Splunkbuilders Association: Making Splunk ES Into Your Dream Home

By |Published On: May 9th, 2016|

There are many ways to relate the process of building a new home to the engagement of the Enterprise Security (ES) application written for Splunk. For those interested in successfully utilizing ES for their environment, I hope to convey what I’ve learned while working through ES from the ground up and piece together some analogy-style reference points for working with this product in a ‘cozier’ way.

The Foundation.

It’s important to have a firm grasp on the foundation of your log environment to equip yourself for pouring strong walls, so-to-speak, to support your security visibility. Prior to installing ES, or any Splunk-written application, you have to understand your data. This is also significantly more important with ES, as it’s not built for a specific log, external product, or data type.

This foundation is referred to as the Common Information Model (CIM), when discussed within Splunk and it’s documentation. The Common Information Model (CIM) is used to build field names that are commonly used within Splunk apps, but aren’t necessarily named as such by the vendors who have built add-ons for indexing and categorizing log data. With the CIM, you’ll have to consider every log type that gets sent into Splunk.

With anything in information security, extreme attention to detail is important. This concept is not only important for Splunk in general, but is an essential requirement for moving forward with the “framework” of your new home on ES street.

The Framework.

In working with ES, I have discovered that the framework is the most eye-opening aspect when it comes to useful security intelligence. As noted before, the framework relies heavily upon Splunk’s CIM and, with that concept, it can be placed onto your splunked data set.

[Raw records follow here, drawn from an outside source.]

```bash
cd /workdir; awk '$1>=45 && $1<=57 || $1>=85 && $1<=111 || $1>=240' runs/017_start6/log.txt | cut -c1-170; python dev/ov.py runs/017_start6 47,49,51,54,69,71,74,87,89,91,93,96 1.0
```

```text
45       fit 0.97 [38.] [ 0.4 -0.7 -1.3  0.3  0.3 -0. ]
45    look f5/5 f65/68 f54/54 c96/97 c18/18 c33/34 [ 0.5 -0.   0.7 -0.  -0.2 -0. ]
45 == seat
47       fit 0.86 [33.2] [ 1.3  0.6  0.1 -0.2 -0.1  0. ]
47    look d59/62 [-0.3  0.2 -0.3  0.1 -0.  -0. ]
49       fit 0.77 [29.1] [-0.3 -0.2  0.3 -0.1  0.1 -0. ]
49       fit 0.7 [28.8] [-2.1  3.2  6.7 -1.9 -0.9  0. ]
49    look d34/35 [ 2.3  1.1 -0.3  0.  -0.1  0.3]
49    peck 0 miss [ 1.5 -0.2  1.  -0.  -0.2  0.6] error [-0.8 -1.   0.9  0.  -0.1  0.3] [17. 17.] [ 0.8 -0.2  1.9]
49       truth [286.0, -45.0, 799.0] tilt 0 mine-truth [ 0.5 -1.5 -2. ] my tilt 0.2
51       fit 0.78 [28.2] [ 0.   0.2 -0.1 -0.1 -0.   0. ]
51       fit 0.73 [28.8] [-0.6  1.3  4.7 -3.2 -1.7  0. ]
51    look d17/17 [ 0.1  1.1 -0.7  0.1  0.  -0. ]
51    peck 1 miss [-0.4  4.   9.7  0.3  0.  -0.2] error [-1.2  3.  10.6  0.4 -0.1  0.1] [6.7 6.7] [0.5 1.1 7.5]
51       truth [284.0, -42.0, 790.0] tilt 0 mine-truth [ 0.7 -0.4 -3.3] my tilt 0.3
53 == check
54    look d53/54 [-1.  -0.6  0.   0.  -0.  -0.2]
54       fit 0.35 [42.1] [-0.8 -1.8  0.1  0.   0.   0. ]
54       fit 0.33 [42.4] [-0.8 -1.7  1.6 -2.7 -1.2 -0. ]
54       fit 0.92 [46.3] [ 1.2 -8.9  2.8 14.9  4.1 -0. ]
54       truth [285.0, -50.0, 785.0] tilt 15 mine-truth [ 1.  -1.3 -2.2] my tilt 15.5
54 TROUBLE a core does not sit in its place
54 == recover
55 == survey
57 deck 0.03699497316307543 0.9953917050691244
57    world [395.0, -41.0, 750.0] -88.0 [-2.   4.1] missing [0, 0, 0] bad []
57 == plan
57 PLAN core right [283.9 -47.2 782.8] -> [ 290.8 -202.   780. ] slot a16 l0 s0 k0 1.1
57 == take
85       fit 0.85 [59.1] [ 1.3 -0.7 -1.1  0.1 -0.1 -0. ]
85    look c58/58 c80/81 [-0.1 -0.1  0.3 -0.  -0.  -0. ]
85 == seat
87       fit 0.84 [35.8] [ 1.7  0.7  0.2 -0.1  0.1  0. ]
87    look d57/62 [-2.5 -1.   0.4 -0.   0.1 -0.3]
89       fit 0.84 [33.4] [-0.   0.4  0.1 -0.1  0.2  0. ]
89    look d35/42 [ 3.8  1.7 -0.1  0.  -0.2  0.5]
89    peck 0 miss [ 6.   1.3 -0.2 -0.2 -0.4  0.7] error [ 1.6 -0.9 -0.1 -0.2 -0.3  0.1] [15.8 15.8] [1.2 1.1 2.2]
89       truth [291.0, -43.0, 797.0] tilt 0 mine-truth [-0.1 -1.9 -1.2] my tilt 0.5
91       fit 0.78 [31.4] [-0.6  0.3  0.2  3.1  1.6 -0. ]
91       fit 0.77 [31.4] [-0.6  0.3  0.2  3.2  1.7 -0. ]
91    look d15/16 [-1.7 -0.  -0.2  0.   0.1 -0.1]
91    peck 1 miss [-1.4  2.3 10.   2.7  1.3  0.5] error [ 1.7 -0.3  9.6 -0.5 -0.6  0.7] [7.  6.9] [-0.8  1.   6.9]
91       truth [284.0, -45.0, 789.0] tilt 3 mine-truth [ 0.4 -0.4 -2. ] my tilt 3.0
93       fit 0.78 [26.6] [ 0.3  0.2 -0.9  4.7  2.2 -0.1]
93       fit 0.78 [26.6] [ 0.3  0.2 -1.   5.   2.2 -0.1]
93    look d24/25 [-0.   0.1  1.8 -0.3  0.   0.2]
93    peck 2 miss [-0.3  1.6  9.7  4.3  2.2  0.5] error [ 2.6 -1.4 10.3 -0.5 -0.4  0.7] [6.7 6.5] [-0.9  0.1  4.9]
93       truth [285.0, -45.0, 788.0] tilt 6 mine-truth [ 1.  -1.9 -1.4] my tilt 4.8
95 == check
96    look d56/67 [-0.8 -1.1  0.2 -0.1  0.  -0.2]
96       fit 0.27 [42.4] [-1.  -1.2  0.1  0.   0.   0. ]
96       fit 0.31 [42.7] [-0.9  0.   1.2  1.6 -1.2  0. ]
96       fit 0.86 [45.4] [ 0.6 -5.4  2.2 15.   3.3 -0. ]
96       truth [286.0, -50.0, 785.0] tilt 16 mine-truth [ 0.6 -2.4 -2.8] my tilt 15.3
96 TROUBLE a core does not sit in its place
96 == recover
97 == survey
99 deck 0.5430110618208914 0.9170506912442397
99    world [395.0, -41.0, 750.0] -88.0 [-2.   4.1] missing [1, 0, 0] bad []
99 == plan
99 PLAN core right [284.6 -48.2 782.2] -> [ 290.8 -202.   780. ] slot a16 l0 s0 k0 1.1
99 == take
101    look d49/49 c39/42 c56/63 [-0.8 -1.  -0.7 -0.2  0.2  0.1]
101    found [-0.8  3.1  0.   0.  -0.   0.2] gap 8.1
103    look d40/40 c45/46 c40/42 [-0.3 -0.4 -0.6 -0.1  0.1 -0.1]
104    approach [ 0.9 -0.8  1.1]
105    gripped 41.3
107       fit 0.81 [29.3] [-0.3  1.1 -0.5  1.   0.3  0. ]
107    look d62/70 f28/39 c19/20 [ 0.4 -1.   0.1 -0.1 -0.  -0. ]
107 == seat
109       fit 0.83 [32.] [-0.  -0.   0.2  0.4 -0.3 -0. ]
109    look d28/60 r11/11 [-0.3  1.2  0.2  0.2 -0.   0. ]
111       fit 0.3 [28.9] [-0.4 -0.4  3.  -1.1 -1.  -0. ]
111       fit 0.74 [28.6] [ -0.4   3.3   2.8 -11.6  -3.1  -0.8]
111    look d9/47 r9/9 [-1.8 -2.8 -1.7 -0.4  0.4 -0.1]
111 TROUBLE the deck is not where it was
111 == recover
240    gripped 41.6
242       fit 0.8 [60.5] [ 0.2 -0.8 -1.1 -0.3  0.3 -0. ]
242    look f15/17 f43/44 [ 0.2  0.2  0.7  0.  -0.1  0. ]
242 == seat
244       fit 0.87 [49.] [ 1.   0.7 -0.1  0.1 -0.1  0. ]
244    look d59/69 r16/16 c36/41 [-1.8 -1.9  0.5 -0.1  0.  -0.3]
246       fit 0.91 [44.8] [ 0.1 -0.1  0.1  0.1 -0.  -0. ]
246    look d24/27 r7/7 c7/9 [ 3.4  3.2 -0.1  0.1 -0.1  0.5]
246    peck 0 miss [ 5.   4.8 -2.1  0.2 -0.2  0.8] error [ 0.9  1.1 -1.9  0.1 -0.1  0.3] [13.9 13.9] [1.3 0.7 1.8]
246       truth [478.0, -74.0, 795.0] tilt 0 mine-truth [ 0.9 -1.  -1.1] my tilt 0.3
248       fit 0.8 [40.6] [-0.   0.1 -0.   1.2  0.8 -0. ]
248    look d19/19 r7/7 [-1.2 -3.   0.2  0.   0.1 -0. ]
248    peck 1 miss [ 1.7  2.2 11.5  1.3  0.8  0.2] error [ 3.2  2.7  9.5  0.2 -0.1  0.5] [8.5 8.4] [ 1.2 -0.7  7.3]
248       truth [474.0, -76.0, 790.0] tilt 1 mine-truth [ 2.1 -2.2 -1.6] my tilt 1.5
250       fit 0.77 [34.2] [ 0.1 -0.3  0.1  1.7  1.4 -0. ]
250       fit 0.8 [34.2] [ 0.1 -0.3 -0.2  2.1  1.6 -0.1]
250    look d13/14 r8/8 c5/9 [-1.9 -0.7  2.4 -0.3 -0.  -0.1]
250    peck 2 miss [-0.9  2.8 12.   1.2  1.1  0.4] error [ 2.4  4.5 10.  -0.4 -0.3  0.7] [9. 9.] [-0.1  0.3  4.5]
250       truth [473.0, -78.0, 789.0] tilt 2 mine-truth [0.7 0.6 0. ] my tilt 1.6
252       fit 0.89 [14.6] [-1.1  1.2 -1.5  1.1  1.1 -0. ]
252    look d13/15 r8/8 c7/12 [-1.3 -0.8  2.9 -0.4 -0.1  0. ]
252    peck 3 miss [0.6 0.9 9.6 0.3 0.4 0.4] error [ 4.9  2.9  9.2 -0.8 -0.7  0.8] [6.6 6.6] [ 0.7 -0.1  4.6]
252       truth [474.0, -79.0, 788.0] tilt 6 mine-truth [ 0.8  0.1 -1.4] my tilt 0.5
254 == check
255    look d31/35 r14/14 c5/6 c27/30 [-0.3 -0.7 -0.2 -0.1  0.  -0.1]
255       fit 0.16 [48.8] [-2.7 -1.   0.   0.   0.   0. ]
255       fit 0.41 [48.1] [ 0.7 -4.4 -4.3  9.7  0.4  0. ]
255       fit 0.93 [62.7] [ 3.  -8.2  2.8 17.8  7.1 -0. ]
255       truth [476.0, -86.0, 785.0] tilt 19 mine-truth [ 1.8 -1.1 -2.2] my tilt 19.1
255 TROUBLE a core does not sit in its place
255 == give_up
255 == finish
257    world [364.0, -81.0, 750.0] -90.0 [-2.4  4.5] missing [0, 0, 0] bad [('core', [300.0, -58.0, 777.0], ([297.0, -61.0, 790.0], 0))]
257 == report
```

This framework within ES is listed as “data models”. Data models are just that, a search logic that surrounds big picture ideas. An example model is “Malware”. With this data model, you can simply start a search across all data considered “malware” or an “attack”. I list those in quotes, as they are what’s called a data tag within splunk.

Tags help the data models identify what log source it will reference when specified in a search. To the point, if you wanted to research “malware” events in your environment, you can simply search, “index=* tag=malware”. This is one of my favorite methods of real-time “give me the raw logs” security analysis. Now, ES will not know where to put it in this upfront profiling for data modeling, so you will have to put in the upfront work for each data model and all of your indexed data.

Each of these data models build the frames and walls that allow your home to segment and separate the scenarios of daily living. They form the different “Domains” within the product; Access, Network, Endpoint, Threat and Identity. These are leveraged by built-in searches, also called correlation searches, which are the out-of-the-box product that drives ES.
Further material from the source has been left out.